When announcing the preliminary findings of its investigation
into the riot, commission secretary-general Baharuddin Lopa
confirmed the authorities' report that 123 people had died in the
riot.

Only three of the victims have been identified by relatives.
The burnt remains of the other 120 were buried Saturday near
Banjarmasin.

When asked what had happened to the 77 missing people, Lopa
said: "Security personnel are searching for them."

Tanjungpura military commander Maj. Gen. Namuri Anoem S. and
investigation team members Asmara Nababan, Sjamsudin, Soetandyo
and M. Salim also attended the press conference.

The riot began when supporters of the Moslem-based United
Development Party (PPP) fought supporters of Golkar, which was
holding its last round of campaigning in the city on May 23.

The PPP supporters were reportedly angry because Golkar had
started campaigning before Moslems had finished their Friday
prayers.

Hundreds of houses, several shops, supermarkets, cinemas,
churches, hotels were vandalized or burned by rioters in what
residents called "eight hours of anarchy".

Security personnel, greatly outnumbered by the estimated
50,000 rioters, could do little to stop the riot until
reinforcements arrived from outside the province at about
midnight.

In the cleanup after the riot, Police discovered 123 charred
bodies, including 121 bodies on the second story of the town's
largest shopping center, Mitra Plaza.

Police said the 121 were looters who had been trapped by the
fire. The supermarket was reportedly closed soon after the riot
erupted at about 2 p.m. Rioters forced their way into the
building in the evening when the fire started

Lopa said the commission could not accept that all the victims
were looters, saying they might include people who had had no
intention of stealing from the shopping center.

"They might have been curious to know what was happening on
the second story but unfortunately could not escape," said Lopa.

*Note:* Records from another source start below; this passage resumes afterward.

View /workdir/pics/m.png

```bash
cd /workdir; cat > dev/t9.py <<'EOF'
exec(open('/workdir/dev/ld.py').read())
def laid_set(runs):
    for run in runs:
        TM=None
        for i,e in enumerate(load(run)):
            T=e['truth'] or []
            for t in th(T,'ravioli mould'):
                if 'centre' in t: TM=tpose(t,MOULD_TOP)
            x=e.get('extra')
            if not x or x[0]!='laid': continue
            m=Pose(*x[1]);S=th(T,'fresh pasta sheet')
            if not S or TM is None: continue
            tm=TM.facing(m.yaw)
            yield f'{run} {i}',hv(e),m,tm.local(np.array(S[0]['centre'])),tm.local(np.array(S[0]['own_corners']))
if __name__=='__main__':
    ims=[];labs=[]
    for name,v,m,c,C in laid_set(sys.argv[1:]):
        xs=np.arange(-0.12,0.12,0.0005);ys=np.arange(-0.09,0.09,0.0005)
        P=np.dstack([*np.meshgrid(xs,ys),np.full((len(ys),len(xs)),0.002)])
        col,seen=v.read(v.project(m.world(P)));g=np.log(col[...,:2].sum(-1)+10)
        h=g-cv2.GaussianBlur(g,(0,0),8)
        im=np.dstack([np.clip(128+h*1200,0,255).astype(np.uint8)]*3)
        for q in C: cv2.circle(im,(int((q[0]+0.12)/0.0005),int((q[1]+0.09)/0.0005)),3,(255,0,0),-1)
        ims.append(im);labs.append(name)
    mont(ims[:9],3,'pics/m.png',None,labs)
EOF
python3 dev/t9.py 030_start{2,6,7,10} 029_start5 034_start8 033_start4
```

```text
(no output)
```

Dismissing a rumor that security personnel had fired on the
crowd and then threw their bodies into the blaze, Lopa said the
team believed the crowd could not escape from Mitra Plaza's
second story because of a lack of oxygen and the difficulty of
finding an exit.

Lopa said there were human rights violations in the riot,
including violations of property rights and human dignity. But
the team could not yet say who was responsible for the
violations. He refused to say if the team could ever make such a
conclusion.

Lopa said the team had not found evidence that the riot was
racially or religiously motivated.

Of the 181 people arrested during and after the riot, only 83
suspects remained in custody, Lopa said.

The team urged police to be more careful about detaining
suspects since some of them might not have committed crimes in
the riot.

During its stay in Banjarmasin from Friday to Sunday, the team
met suspects, police, military, leaders of political
organizations, religious leaders, students of Lambung Mangkurat
University and reporters for the Banjarmasin Post local daily.